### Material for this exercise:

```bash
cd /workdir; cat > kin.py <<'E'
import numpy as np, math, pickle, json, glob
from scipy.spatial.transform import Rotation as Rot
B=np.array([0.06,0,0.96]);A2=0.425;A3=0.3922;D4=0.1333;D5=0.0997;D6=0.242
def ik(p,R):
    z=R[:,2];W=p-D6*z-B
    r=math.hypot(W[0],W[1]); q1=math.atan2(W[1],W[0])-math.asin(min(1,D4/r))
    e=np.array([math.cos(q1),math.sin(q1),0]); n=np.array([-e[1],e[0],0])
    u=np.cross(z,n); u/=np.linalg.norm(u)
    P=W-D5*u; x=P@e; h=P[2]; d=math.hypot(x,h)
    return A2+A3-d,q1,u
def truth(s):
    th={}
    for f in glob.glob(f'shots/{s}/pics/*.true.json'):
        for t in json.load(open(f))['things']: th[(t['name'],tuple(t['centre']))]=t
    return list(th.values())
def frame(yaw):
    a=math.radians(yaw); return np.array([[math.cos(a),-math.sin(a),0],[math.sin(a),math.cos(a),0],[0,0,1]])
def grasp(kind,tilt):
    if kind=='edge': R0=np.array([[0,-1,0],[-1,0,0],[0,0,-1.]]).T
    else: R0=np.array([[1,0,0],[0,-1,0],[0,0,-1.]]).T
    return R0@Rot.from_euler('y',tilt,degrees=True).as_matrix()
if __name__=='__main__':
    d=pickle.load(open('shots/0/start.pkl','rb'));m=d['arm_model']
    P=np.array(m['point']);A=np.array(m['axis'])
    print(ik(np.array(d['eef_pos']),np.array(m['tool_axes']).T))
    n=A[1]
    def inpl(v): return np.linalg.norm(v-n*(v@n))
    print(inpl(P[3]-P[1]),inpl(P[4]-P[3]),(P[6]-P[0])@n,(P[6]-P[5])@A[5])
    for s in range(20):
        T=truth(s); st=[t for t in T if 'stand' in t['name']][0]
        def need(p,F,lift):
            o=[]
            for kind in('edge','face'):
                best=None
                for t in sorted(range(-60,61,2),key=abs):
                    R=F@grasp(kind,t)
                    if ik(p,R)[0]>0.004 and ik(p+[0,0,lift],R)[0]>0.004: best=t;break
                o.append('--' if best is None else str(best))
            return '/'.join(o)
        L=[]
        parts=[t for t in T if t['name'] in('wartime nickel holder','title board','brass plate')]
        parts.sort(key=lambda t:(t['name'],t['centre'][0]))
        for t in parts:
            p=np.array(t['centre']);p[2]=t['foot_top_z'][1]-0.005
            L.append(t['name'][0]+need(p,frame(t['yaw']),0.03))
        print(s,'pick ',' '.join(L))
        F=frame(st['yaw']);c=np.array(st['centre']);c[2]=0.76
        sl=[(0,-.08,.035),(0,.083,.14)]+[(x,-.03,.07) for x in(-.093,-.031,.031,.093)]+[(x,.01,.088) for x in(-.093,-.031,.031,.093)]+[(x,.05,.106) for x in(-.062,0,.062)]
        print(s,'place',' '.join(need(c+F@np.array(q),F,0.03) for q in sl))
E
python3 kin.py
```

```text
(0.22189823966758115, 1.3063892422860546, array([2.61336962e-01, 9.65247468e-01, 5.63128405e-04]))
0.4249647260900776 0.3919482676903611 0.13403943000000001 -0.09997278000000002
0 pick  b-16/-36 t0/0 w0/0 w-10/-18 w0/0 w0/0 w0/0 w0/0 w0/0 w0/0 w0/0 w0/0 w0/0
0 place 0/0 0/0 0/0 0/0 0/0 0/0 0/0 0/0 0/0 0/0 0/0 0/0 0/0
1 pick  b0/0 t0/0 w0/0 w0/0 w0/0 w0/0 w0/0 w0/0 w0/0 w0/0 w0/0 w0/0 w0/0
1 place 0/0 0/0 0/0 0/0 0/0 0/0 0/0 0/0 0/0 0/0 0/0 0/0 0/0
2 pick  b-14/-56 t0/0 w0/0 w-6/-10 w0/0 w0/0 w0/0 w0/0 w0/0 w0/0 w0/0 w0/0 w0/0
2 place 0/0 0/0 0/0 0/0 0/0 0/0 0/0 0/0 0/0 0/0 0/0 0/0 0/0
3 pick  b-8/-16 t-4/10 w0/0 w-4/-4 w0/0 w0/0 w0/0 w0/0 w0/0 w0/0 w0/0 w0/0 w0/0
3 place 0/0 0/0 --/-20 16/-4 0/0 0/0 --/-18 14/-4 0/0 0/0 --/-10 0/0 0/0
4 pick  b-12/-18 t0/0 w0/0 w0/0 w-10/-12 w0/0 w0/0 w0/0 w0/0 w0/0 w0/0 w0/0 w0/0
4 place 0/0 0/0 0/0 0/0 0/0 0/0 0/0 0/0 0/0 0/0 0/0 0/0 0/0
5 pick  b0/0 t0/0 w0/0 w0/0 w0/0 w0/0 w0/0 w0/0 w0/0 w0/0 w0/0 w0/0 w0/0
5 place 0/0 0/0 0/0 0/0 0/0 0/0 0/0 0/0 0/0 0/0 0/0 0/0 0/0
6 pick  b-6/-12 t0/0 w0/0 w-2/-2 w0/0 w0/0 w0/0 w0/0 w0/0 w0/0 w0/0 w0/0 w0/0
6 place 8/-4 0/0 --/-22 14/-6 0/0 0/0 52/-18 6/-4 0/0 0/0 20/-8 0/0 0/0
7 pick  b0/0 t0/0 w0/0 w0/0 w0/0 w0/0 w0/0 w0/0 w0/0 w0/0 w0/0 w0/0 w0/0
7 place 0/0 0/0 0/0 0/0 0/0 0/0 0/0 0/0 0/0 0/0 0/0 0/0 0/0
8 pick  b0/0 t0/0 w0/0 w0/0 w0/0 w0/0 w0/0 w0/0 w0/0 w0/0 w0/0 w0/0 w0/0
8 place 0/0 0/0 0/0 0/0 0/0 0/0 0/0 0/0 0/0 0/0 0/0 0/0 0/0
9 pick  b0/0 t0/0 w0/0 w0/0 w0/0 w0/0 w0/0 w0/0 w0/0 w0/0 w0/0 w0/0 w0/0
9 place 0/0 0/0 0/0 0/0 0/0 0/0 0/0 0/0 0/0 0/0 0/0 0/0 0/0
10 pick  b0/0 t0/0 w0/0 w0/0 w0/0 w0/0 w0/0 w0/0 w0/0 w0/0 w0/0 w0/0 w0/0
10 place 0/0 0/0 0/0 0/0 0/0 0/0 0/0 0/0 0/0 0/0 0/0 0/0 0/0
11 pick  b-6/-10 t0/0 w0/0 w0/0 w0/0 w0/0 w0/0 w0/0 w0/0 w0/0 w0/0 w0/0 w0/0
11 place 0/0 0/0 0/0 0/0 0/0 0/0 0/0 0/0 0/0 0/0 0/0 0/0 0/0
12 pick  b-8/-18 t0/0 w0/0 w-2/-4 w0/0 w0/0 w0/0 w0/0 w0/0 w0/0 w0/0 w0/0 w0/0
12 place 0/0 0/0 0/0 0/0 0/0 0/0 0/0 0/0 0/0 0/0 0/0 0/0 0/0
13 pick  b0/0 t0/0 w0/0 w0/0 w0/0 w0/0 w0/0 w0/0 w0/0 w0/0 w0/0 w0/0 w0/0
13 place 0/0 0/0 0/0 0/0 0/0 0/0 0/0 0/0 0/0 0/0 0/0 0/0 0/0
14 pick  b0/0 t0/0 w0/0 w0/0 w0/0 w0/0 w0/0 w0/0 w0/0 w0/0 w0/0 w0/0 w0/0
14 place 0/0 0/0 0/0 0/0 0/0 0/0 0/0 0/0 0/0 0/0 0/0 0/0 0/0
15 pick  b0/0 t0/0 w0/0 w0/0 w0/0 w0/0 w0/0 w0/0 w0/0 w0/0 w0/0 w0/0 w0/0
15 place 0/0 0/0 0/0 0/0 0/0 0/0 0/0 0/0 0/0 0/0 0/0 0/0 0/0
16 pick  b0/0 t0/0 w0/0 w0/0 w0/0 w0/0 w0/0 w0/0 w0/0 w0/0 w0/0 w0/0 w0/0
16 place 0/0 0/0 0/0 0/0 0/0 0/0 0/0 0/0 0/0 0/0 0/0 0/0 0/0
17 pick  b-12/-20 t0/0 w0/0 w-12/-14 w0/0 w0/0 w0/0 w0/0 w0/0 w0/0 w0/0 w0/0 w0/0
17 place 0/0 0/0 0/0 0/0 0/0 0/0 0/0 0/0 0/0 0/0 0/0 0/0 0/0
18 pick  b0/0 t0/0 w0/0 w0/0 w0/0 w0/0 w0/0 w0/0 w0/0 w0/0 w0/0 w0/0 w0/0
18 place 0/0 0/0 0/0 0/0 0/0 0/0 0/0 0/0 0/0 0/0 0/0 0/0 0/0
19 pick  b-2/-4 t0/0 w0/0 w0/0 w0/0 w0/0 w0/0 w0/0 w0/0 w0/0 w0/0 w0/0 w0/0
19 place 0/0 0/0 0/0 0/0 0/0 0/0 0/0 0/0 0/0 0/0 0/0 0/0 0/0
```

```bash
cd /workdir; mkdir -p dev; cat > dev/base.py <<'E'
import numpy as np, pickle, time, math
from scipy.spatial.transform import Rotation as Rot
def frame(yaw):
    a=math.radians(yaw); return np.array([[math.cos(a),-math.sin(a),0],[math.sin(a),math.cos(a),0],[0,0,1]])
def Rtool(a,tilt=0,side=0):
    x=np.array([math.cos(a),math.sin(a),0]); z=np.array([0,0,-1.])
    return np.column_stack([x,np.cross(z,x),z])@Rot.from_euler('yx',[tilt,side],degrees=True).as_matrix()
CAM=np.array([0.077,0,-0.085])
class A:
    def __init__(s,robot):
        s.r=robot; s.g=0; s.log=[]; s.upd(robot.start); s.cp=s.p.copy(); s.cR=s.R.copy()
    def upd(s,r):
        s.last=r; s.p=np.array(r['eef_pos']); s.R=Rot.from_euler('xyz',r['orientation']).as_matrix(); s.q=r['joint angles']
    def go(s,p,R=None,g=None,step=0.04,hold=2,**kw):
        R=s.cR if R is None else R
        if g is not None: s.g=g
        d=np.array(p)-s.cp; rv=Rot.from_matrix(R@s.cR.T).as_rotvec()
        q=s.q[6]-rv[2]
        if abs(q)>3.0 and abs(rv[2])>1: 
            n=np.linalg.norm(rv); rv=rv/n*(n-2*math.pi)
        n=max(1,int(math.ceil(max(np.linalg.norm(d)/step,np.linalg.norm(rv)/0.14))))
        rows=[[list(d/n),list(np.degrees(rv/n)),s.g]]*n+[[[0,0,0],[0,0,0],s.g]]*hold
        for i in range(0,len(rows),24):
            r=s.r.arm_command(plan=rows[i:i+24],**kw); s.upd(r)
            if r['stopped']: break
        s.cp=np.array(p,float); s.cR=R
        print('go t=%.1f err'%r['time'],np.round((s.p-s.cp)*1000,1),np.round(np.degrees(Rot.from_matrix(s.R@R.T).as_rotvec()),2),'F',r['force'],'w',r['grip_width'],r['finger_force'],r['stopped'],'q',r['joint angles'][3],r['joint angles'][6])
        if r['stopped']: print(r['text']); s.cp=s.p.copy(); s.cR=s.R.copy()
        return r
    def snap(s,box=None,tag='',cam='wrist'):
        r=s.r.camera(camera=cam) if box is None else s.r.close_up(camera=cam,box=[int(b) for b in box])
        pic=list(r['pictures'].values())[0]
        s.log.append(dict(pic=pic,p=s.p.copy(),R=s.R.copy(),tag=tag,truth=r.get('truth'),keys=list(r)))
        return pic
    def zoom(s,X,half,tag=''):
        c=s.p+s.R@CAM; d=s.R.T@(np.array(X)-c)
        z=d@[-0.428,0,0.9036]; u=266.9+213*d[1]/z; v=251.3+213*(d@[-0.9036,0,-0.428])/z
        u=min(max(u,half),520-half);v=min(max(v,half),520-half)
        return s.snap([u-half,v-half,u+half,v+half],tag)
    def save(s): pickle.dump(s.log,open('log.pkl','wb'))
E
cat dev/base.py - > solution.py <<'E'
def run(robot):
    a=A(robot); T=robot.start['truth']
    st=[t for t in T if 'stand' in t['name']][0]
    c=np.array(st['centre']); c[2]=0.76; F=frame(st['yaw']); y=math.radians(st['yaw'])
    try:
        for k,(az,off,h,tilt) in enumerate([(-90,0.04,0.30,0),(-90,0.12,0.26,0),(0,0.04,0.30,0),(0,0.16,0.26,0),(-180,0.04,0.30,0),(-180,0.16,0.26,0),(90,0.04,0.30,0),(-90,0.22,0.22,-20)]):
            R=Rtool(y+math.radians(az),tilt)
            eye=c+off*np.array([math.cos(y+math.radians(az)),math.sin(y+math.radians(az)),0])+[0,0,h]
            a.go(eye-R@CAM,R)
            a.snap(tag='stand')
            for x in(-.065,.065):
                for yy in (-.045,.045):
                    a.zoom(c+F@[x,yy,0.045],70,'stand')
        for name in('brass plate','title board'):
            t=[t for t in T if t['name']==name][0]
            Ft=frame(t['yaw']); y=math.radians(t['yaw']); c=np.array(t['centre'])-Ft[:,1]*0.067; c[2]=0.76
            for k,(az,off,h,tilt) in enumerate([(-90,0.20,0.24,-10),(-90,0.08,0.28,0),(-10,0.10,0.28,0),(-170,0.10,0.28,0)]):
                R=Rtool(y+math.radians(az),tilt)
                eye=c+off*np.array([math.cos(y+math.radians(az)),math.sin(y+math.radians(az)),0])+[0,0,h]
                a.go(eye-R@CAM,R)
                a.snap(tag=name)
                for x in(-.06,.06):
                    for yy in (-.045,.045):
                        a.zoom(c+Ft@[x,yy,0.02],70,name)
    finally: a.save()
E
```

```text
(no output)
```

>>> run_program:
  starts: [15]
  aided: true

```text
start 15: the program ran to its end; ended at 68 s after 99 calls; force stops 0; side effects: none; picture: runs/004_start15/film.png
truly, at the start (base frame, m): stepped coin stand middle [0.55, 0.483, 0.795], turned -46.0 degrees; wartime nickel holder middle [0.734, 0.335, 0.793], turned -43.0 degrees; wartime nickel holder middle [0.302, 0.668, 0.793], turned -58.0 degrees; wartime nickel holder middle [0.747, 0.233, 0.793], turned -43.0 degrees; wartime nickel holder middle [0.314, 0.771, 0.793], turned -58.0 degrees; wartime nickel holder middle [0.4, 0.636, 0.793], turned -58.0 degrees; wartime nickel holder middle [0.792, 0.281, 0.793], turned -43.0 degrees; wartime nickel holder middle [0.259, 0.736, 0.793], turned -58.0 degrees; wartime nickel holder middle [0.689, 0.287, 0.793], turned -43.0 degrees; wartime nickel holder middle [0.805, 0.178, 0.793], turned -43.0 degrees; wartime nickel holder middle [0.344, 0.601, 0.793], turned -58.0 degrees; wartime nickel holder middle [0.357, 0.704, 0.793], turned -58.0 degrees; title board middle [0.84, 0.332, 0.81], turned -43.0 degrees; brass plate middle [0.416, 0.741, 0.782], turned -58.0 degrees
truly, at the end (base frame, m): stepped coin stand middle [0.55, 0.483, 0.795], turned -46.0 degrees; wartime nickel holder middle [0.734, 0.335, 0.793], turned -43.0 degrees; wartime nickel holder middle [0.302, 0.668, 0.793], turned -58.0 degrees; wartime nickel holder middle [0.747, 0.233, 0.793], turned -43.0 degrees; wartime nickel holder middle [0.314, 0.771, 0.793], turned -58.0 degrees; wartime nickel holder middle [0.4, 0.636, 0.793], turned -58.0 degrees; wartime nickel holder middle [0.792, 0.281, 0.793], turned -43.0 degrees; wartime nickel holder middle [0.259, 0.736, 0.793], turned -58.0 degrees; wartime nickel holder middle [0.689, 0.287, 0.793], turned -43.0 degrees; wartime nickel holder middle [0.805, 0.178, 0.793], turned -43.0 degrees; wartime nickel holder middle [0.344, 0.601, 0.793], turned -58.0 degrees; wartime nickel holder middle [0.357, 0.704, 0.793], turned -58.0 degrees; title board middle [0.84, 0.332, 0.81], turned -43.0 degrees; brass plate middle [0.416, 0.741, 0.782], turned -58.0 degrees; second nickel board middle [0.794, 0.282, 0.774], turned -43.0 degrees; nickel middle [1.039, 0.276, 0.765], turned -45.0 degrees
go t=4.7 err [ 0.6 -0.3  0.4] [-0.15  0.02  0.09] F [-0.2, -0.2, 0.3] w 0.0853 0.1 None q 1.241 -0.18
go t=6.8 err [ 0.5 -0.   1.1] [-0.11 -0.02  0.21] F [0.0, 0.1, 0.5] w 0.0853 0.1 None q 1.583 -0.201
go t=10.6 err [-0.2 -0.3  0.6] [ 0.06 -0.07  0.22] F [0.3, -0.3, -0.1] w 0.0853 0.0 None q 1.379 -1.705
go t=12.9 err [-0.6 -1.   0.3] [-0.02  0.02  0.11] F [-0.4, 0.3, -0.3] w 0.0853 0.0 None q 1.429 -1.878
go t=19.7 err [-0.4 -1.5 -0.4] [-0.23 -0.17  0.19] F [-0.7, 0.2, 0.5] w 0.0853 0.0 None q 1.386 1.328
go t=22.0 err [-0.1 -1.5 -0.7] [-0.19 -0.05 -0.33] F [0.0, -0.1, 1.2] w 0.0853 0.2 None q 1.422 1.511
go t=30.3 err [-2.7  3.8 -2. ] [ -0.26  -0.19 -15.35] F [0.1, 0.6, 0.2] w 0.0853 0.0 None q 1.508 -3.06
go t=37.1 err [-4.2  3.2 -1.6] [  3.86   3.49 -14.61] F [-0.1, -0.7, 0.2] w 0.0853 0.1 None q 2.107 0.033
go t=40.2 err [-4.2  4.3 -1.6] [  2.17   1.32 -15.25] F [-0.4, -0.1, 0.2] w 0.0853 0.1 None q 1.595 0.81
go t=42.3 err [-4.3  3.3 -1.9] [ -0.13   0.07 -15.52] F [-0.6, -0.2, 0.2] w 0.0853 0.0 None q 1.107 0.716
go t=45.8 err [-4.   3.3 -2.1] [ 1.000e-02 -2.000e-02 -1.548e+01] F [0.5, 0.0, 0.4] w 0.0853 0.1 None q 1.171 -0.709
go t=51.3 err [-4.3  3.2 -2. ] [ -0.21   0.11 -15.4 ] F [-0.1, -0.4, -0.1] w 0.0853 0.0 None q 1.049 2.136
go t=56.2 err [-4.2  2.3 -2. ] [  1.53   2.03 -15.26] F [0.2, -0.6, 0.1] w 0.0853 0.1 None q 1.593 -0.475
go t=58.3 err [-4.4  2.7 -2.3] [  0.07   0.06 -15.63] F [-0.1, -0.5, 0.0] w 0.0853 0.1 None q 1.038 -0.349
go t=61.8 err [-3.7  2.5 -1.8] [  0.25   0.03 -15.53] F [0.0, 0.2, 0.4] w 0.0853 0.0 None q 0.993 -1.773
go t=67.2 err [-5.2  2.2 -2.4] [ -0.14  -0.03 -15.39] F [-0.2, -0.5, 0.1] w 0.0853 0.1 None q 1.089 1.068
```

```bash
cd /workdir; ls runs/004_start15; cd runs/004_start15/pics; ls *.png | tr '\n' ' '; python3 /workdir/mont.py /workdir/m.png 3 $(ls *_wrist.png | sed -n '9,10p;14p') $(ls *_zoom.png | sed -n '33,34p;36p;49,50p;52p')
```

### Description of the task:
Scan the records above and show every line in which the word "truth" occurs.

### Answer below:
def truth(s):
        T=truth(s); st=[t for t in T if 'stand' in t['name']][0]
        s.log.append(dict(pic=pic,p=s.p.copy(),R=s.R.copy(),tag=tag,truth=r.get('truth'),keys=list(r)))
    a=A(robot); T=robot.start['truth']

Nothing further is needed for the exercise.